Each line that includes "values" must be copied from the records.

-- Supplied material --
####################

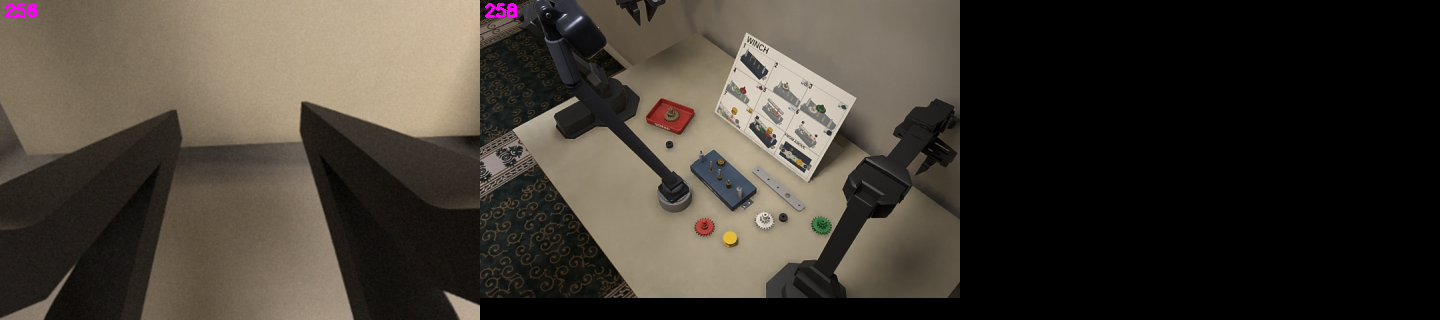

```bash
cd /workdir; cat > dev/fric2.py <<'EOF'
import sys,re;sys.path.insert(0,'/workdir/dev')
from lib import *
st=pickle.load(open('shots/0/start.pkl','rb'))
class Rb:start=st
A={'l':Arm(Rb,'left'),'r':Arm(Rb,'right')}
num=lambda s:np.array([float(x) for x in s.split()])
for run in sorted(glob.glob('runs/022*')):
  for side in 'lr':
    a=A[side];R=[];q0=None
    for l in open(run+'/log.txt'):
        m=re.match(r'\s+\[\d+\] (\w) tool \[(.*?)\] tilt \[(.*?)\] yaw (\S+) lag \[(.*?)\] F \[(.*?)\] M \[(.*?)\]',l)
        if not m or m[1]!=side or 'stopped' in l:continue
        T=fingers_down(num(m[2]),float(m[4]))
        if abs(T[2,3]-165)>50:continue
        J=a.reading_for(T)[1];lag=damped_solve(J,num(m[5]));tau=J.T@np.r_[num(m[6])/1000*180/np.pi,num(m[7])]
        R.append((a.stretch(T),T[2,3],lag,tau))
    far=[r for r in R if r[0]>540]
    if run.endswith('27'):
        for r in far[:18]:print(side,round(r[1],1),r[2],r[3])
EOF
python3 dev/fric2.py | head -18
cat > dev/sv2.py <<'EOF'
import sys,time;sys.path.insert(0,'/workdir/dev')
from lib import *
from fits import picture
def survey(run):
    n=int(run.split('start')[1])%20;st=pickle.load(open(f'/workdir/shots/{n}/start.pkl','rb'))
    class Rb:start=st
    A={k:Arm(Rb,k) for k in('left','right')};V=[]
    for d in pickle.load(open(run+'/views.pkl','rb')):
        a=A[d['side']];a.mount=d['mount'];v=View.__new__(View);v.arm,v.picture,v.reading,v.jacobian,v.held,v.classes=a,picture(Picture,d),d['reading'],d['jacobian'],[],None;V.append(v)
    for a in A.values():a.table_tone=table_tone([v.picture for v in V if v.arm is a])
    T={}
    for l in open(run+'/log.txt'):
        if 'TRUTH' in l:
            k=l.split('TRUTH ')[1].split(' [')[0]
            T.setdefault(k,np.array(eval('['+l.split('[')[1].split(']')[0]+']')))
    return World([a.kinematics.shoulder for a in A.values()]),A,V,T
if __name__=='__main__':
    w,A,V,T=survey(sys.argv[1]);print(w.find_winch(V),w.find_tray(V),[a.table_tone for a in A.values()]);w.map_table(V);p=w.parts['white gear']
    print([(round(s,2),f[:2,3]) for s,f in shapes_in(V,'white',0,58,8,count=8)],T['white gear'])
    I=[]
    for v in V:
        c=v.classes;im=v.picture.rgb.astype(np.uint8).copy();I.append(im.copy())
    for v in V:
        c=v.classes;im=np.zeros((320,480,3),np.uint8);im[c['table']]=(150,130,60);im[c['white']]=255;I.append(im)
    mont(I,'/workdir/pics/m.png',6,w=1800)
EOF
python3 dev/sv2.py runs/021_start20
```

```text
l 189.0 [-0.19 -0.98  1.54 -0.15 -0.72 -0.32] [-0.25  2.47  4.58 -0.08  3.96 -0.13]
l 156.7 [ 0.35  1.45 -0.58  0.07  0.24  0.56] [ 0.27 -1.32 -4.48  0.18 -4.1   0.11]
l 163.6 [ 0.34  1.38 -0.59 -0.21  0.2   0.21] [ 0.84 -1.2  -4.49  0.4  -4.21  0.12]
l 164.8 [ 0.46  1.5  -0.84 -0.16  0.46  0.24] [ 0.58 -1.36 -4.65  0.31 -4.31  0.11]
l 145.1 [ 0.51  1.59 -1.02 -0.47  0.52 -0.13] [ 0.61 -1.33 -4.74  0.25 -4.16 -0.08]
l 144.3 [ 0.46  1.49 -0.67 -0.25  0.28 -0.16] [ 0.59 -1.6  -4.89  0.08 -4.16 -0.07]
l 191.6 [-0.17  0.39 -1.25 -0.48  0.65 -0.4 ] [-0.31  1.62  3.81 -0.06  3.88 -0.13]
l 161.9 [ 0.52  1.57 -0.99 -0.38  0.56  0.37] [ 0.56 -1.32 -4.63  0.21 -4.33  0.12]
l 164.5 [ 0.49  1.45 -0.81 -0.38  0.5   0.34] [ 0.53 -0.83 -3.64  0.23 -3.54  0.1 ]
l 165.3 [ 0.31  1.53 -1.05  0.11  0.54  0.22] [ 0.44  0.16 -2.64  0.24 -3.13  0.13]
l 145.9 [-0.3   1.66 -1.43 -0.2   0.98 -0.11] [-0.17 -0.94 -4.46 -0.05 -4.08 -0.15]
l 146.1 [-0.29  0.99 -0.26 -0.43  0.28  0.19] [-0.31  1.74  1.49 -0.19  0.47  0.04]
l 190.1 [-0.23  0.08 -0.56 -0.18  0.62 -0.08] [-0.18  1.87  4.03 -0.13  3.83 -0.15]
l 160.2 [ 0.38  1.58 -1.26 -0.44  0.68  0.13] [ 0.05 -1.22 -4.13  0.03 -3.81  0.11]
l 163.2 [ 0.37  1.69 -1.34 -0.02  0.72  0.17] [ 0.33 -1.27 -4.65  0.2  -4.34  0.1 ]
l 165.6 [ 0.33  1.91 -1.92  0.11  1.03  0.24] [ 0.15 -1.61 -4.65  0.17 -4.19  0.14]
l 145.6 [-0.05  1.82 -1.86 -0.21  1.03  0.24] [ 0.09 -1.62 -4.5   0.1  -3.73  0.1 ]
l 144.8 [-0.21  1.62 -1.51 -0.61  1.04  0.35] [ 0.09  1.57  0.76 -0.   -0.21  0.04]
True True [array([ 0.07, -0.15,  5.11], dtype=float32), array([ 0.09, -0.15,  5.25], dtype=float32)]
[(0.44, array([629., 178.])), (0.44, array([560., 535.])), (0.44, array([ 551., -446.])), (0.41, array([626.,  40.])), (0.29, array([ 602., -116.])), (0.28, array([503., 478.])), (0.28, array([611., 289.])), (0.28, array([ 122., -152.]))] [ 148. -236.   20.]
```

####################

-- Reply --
    for a in A.values():a.table_tone=table_tone([v.picture for v in V if v.arm is a])
    return World([a.kinematics.shoulder for a in A.values()]),A,V,T
    w,A,V,T=survey(sys.argv[1]);print(w.find_winch(V),w.find_tray(V),[a.table_tone for a in A.values()]);w.map_table(V);p=w.parts['white gear']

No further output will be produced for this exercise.